So, in the bucket of "semi-innocuous things that can fuck you up for life", I cried this morning after waking from a stupid anxiety dream.
Why? Well strap in...
All my life people have told me I'm attractive (boo-hoo, right?). Which also means, all my life I've had people tell me I'm vain, or shallow, or that I'm using my looks manipulatively. People have also informed me that looks don't last, and that I'd "better have a plan B"¹ for when they inevitably fade.
¹ not that kind of plan B

And, with brains being the lovely little pattern-seeking machines they are, mine condensed this down to "People like/hate you for your looks. If you're not pretty enough, you're worthless; if you're too pretty you're a bad person".
I've written before about my ex-spouse who told me, in a crowded cafe, "people only listen to you because you're fuckable" (this was in response to telling them that two psychologists had favorably reviewed my paper on autism self-diagnostic criteria)
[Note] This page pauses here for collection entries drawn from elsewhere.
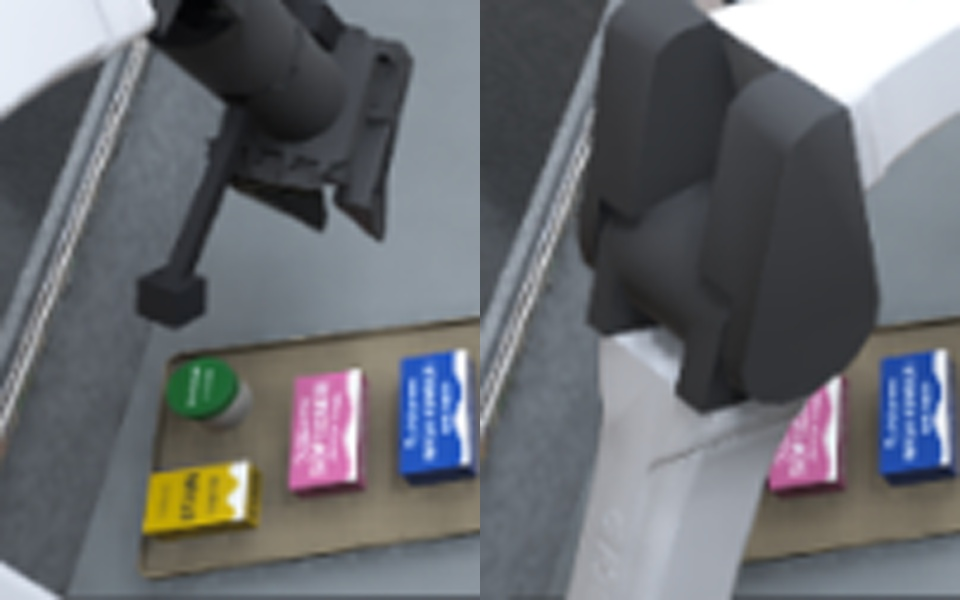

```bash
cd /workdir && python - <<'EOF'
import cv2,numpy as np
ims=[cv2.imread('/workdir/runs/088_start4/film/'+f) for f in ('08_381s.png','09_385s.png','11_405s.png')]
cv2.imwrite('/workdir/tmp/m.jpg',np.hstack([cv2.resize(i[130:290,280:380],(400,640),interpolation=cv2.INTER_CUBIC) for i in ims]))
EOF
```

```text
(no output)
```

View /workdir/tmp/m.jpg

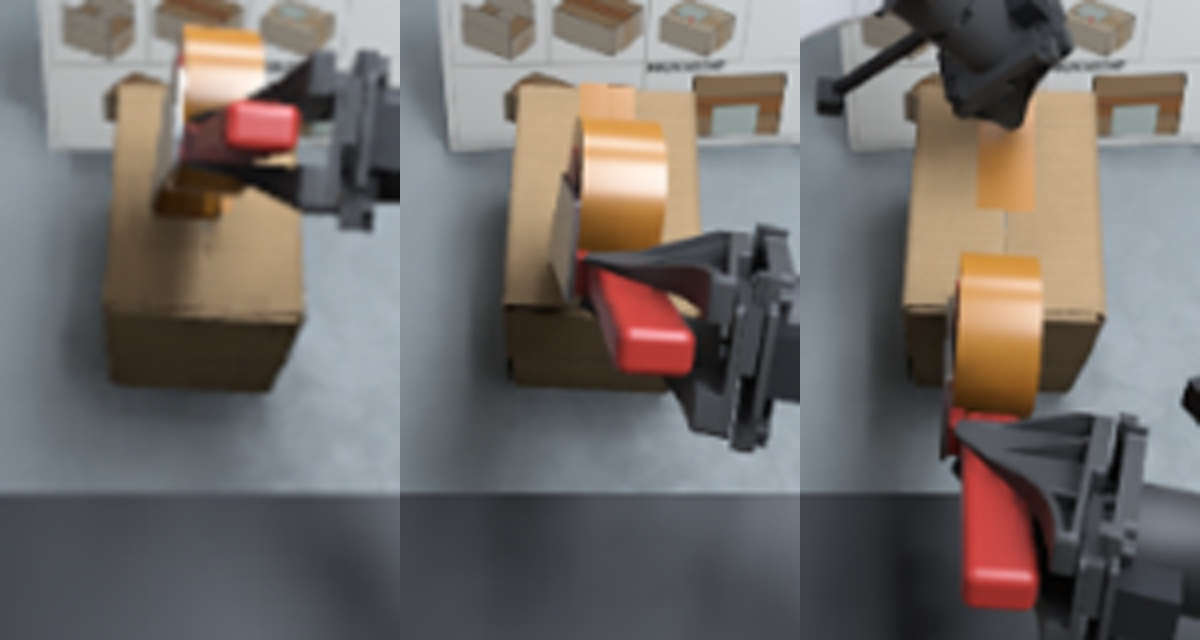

I've also written about how I never really found myself attractive until just recently (thanks therapy, healthy relationships, and Fedi). I recognized that other folx did—or at least said they did, but—with my lifelong history of abuse—I didn't see it. I think it took, at least in part, having a healthy, loving, asexual partner for me to start liking myself in new ways. And, as she said after I told her about the dream this morning, "if I'm using you for your body, I'm doing a really bad job of it"

So what was the dream? It was a pretty basic theater anxiety dream.
I was in a play (playing the male lead, I think), and I'd spent the morning doing my costume and makeup for the part. Someone ran by and let me know I was on in 7 minutes. It was then I realized no one had given me a script, and I didn't know anything about my lines or the play. A perfectly reasonable panic attack ensued, and then I woke up.
Now, I don't usually read into dreams; dreams are my brain's equivalent of DOS6 running defrag. But this one was pretty on the nose.
I had spent all my time trying to look the role, and had completely failed to do the part that matters...and now it was too late—I was the pretty one with no substance.
@alice The human mind can behave in some odd ways. Here's Professor Bergman in Space:1999 talking about humans and their brain potential.
Any dreams with negativity should always be consigned to the trash heap.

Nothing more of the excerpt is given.